Melkior felt uneasy: set out in his imagination as if on shelves were a row of jars with severed ears, tongues, penises. … He gave a shudder. He wished he could get away.
“You’re chilly, Eustachius. I’ll stoke the stove straight away, get you warm in no time at all.”
In one corner of the room stood a folded iron cot with a rolled straw mattress in it. Maestro pulled a whole sheaf of straw from it, fed it into the stove, arranged some cordwood on top and lit it all. The fire set up a mournful mumble under the iron burner, came to life in its grave, thought Melkior.

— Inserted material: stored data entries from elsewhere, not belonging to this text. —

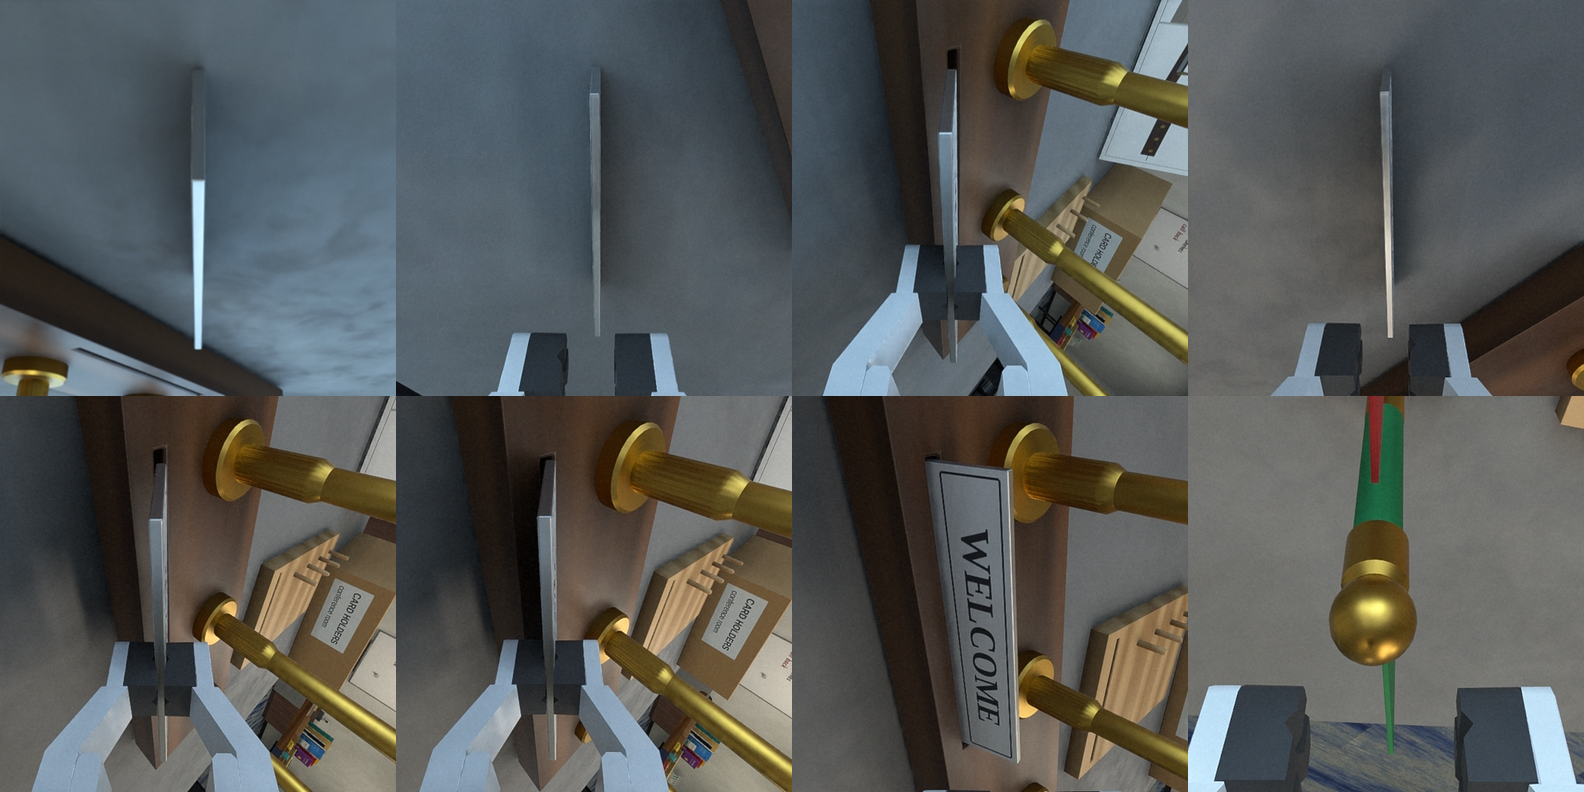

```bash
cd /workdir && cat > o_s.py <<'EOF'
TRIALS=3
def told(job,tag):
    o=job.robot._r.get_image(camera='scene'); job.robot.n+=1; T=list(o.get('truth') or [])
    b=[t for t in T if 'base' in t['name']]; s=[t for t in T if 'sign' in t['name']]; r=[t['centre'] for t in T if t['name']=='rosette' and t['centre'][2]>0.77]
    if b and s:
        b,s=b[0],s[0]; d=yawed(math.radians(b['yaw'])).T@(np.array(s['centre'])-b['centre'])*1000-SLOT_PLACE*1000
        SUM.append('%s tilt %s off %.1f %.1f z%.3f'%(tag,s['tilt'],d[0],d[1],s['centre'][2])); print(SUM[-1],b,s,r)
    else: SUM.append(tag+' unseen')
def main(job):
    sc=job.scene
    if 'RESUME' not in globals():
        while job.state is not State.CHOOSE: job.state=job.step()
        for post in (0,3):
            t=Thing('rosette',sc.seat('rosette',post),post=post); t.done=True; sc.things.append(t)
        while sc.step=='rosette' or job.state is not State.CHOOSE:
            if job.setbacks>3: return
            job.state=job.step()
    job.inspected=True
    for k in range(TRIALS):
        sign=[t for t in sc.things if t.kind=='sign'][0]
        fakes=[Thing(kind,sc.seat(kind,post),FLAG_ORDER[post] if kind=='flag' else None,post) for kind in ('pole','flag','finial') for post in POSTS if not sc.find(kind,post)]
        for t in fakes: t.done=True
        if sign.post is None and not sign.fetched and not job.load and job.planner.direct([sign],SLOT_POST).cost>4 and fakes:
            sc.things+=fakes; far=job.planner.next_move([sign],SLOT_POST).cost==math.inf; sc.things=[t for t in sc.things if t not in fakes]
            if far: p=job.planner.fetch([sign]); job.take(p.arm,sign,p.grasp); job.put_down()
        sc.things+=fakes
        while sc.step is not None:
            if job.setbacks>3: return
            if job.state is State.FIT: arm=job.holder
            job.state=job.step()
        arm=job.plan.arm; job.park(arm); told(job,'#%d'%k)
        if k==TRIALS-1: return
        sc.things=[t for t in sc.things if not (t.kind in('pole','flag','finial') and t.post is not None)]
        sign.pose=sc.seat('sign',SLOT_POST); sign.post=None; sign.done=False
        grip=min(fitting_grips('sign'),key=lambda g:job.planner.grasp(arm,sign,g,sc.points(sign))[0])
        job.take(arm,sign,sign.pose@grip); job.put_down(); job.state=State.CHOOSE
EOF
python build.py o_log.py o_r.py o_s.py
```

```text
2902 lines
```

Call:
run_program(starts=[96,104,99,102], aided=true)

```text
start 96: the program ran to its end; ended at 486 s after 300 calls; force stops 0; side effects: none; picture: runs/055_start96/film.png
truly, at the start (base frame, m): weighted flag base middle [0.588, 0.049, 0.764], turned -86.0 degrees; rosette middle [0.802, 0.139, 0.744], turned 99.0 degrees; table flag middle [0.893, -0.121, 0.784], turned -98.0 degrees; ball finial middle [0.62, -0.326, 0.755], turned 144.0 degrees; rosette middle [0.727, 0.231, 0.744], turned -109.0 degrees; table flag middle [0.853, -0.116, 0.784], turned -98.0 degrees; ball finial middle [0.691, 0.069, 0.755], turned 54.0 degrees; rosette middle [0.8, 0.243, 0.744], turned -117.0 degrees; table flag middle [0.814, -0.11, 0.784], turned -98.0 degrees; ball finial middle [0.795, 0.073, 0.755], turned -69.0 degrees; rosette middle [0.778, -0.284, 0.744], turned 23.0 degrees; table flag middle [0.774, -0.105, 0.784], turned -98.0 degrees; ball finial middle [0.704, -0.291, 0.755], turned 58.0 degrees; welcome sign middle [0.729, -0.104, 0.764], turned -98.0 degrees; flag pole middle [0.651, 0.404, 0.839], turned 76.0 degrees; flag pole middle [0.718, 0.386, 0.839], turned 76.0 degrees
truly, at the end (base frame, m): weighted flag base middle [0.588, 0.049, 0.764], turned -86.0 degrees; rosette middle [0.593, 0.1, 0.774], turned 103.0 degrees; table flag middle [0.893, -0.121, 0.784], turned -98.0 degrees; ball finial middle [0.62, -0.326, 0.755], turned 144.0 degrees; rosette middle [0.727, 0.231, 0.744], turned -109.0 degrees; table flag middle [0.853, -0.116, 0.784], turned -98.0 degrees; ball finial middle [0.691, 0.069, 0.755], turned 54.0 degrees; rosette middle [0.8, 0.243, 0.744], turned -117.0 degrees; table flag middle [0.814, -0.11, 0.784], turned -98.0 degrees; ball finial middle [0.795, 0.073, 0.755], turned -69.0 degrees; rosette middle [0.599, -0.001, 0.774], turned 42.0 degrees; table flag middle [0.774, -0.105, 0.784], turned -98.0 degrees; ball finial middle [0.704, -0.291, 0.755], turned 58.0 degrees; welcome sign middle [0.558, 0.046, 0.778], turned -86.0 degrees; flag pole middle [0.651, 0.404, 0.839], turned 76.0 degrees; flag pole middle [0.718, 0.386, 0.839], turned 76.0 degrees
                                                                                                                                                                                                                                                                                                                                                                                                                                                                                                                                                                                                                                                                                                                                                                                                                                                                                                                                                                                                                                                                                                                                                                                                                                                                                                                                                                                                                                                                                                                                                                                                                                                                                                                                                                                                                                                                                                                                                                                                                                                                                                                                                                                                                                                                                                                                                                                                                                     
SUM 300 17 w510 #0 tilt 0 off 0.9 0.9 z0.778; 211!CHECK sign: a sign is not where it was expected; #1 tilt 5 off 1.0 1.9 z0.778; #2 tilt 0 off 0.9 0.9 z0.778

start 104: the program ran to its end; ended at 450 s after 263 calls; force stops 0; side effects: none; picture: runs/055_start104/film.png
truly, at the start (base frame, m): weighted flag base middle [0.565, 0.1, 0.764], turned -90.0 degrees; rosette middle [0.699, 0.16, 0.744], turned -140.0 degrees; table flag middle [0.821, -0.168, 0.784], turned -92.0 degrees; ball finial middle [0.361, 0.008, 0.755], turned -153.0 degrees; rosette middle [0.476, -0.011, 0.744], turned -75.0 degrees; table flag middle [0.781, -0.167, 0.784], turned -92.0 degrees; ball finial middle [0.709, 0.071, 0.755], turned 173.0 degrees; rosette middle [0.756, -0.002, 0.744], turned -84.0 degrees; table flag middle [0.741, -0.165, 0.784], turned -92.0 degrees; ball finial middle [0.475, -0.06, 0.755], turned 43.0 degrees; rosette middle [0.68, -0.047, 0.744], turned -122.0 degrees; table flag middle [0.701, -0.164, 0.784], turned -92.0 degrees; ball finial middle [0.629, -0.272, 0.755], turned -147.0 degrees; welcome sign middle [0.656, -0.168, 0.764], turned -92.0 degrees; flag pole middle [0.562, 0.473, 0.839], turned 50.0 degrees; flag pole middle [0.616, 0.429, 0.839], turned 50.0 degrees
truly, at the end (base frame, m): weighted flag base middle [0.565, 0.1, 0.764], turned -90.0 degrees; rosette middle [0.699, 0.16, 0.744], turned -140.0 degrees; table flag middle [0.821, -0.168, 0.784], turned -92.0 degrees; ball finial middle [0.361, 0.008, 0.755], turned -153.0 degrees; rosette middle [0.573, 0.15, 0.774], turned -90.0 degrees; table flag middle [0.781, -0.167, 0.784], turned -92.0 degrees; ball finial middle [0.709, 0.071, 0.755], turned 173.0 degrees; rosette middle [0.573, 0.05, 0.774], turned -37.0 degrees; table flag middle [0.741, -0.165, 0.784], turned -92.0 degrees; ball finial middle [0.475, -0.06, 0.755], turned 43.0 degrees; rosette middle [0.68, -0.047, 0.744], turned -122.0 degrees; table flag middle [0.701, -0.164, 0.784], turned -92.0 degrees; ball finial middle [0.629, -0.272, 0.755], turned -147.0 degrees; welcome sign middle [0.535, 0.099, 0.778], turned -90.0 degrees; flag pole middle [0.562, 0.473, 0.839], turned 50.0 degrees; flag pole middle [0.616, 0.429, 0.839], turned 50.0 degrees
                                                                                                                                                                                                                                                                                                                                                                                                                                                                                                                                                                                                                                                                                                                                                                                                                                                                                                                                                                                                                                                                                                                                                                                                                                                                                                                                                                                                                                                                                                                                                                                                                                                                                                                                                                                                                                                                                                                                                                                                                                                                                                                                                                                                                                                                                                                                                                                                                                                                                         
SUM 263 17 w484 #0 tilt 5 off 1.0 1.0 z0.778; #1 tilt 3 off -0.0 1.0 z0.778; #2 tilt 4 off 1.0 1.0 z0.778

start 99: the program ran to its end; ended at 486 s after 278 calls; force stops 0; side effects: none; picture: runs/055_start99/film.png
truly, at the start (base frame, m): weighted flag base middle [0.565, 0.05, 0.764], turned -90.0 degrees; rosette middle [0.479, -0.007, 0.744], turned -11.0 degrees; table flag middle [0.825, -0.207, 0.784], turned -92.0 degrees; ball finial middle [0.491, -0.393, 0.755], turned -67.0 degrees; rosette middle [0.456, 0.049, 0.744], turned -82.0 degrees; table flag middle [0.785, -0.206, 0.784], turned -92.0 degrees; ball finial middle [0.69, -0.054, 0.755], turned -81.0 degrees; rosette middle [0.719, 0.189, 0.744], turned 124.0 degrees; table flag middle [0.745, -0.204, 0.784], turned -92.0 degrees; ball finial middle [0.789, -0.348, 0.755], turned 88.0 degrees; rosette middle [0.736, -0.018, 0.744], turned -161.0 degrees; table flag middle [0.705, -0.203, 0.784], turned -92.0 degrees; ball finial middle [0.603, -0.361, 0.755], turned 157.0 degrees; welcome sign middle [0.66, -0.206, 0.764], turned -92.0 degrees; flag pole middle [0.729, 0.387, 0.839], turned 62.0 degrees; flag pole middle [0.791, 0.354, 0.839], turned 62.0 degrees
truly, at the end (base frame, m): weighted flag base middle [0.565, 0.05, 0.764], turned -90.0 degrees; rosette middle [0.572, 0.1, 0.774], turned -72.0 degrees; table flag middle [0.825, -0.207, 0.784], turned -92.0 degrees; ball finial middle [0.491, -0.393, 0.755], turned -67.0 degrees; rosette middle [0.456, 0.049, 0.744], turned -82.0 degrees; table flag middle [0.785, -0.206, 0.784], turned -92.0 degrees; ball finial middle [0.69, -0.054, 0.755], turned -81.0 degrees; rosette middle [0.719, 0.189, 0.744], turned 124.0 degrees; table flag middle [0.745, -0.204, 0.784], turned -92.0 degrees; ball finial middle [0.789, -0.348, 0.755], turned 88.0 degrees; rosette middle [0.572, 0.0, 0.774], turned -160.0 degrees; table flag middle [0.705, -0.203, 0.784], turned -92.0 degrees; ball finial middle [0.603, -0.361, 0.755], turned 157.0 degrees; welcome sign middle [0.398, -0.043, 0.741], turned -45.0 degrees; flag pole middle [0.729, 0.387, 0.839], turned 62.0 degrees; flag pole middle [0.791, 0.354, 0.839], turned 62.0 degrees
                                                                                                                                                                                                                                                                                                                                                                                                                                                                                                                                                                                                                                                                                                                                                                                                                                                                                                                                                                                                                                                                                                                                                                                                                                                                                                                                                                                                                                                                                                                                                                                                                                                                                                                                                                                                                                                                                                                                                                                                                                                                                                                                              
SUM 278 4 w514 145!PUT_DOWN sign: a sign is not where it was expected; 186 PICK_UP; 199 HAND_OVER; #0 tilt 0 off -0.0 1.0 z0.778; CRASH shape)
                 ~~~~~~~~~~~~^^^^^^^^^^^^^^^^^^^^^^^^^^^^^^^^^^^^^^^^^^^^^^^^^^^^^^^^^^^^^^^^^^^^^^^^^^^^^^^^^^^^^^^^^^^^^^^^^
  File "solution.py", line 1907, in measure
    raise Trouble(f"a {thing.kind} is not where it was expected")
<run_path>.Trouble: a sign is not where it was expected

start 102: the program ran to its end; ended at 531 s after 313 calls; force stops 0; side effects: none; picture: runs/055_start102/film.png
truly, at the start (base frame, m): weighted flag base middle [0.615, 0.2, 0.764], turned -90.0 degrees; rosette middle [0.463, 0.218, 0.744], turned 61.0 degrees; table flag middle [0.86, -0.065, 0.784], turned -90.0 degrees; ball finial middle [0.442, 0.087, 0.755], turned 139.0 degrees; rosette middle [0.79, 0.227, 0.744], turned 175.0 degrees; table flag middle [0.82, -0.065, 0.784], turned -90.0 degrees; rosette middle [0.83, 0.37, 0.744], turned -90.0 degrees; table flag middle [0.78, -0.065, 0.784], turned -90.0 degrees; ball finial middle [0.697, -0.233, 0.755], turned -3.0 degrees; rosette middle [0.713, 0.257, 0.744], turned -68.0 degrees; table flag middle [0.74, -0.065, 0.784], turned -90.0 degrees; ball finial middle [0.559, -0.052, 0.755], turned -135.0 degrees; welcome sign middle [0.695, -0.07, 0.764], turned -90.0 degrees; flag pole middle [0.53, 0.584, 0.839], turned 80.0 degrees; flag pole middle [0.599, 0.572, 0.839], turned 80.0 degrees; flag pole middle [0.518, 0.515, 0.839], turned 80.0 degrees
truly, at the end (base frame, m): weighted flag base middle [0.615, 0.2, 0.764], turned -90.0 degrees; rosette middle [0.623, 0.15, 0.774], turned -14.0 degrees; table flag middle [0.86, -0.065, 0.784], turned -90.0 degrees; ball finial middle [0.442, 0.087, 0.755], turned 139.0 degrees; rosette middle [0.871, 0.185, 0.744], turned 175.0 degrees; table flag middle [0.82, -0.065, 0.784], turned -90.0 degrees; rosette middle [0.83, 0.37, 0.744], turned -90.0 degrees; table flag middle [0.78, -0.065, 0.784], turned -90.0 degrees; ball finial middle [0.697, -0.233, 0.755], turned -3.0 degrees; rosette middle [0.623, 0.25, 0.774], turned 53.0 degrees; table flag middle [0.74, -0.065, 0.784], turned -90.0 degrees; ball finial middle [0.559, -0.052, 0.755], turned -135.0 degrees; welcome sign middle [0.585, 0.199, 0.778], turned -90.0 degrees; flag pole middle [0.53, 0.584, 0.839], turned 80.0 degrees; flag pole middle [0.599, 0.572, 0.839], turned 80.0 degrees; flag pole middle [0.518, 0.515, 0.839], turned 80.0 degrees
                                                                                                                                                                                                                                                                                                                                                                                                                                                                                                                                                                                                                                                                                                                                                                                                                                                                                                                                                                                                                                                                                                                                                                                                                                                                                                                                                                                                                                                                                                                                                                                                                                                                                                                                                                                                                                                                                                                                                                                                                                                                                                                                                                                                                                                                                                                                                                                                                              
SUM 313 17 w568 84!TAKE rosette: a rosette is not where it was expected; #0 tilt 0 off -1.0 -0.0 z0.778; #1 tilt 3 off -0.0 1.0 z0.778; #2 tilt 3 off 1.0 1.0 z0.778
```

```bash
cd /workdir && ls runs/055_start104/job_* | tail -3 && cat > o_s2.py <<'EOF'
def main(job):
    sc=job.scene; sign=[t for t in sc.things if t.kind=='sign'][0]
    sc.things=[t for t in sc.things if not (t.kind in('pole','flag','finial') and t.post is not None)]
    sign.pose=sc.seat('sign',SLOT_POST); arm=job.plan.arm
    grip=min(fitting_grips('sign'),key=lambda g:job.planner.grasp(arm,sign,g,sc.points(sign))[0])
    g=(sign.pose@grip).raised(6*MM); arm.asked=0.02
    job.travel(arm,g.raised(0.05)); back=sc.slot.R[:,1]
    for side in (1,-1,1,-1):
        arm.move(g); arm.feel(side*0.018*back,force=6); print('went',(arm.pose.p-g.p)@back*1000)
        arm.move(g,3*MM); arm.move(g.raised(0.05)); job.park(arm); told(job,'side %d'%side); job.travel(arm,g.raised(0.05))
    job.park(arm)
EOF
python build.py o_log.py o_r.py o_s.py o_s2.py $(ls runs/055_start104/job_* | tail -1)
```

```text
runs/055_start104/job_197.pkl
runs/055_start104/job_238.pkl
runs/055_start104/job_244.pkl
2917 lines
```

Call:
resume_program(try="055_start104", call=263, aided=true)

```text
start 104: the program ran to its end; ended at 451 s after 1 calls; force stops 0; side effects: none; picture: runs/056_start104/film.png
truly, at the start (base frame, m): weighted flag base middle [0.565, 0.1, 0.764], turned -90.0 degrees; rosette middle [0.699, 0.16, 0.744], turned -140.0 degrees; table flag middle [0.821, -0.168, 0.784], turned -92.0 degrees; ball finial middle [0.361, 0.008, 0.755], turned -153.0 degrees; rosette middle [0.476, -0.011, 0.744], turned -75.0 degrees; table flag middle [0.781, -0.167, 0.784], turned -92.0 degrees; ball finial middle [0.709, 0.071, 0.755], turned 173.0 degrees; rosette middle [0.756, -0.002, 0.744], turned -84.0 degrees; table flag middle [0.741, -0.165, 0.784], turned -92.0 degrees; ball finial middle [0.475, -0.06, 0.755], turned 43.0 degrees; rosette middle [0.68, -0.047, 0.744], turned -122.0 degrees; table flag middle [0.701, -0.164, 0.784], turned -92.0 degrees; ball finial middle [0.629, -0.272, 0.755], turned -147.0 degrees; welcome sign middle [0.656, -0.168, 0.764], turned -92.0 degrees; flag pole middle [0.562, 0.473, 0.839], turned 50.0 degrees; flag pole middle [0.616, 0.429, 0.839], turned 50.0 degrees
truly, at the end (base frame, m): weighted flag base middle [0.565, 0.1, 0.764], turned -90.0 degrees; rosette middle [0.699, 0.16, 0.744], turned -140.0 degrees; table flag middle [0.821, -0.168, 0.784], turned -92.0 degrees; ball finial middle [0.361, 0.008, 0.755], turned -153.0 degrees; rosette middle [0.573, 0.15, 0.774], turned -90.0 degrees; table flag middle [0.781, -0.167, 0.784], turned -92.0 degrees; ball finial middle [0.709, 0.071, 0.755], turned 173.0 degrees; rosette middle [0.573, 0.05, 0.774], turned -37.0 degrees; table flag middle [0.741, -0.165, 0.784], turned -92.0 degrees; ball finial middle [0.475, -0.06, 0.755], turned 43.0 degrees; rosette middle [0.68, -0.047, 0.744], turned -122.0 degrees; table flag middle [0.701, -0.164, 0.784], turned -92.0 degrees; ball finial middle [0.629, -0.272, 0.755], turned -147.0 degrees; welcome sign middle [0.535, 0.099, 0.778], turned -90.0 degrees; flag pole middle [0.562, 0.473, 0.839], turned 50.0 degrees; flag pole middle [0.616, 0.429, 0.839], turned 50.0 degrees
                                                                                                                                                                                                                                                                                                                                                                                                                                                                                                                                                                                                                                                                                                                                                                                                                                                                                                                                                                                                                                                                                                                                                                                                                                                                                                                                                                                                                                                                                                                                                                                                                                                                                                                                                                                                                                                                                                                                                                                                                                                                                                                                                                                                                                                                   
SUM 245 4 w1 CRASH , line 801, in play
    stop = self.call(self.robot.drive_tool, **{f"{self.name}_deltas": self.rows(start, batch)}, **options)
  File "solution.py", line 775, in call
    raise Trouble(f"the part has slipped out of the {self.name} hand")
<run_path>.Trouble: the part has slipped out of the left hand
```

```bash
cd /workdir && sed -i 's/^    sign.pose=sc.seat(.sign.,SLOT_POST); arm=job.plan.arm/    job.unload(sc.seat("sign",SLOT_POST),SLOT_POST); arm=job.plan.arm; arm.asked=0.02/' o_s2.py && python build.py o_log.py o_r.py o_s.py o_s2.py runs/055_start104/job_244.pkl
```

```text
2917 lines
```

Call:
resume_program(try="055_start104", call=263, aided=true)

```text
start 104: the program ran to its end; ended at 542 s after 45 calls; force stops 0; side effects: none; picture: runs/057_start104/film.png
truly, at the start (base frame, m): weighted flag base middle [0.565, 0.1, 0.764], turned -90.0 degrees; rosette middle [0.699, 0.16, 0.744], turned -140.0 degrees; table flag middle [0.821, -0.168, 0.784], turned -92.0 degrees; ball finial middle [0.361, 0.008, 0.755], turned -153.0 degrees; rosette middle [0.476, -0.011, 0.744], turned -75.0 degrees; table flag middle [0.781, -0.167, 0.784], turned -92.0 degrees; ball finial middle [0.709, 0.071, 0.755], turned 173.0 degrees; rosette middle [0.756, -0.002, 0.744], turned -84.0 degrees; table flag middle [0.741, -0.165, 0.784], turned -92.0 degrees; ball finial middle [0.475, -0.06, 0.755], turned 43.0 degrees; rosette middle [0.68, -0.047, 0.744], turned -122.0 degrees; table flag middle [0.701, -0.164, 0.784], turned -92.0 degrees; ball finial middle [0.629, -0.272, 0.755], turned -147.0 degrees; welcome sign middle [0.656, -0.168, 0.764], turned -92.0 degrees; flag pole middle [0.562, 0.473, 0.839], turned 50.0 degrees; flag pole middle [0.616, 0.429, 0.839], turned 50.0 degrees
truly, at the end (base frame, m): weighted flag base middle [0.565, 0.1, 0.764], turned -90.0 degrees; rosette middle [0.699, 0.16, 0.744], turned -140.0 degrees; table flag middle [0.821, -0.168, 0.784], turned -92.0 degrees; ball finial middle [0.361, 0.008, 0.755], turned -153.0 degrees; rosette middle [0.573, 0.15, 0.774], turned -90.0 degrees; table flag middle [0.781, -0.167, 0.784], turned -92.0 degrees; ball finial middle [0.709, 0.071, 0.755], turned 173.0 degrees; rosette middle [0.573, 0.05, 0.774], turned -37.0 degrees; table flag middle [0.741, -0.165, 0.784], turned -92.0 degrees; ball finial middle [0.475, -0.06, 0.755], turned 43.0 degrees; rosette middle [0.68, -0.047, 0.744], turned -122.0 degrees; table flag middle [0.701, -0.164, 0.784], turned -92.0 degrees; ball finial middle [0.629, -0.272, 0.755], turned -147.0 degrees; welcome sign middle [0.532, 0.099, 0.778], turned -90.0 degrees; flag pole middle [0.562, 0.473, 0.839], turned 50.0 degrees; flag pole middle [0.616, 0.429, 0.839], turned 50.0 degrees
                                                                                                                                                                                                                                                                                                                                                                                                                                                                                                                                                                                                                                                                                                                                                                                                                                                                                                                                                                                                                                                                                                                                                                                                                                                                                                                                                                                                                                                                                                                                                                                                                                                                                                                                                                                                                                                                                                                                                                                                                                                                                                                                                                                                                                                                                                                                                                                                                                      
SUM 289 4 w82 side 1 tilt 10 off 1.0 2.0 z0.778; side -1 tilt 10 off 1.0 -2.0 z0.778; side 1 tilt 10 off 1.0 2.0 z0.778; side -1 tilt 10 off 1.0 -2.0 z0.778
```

“Do you always pull straw from your …” he nearly said grave “… from your bed?”
“Indeed I do. Stupid, isn’t it? And you spotted it right off. I steal from myself, dear Eustachius, like an imbecile out of Molière, only to end up sleeping on what used to be straw, on nothing but the little souls of the burnt straw. Once I even dreamed the burning souls. There were tens of thousands of them. You can well imagine how many I’ve burned, tantamount to some Spanish Inquisitor. There were all these little burning candles going around and around my bed, singing in piping female voices requiem aeternam dona ei, Domine, et lux perpetua … the ‘lux perpetua’ coming from the straw! What a ridiculous business. I woke up in cold sweat.”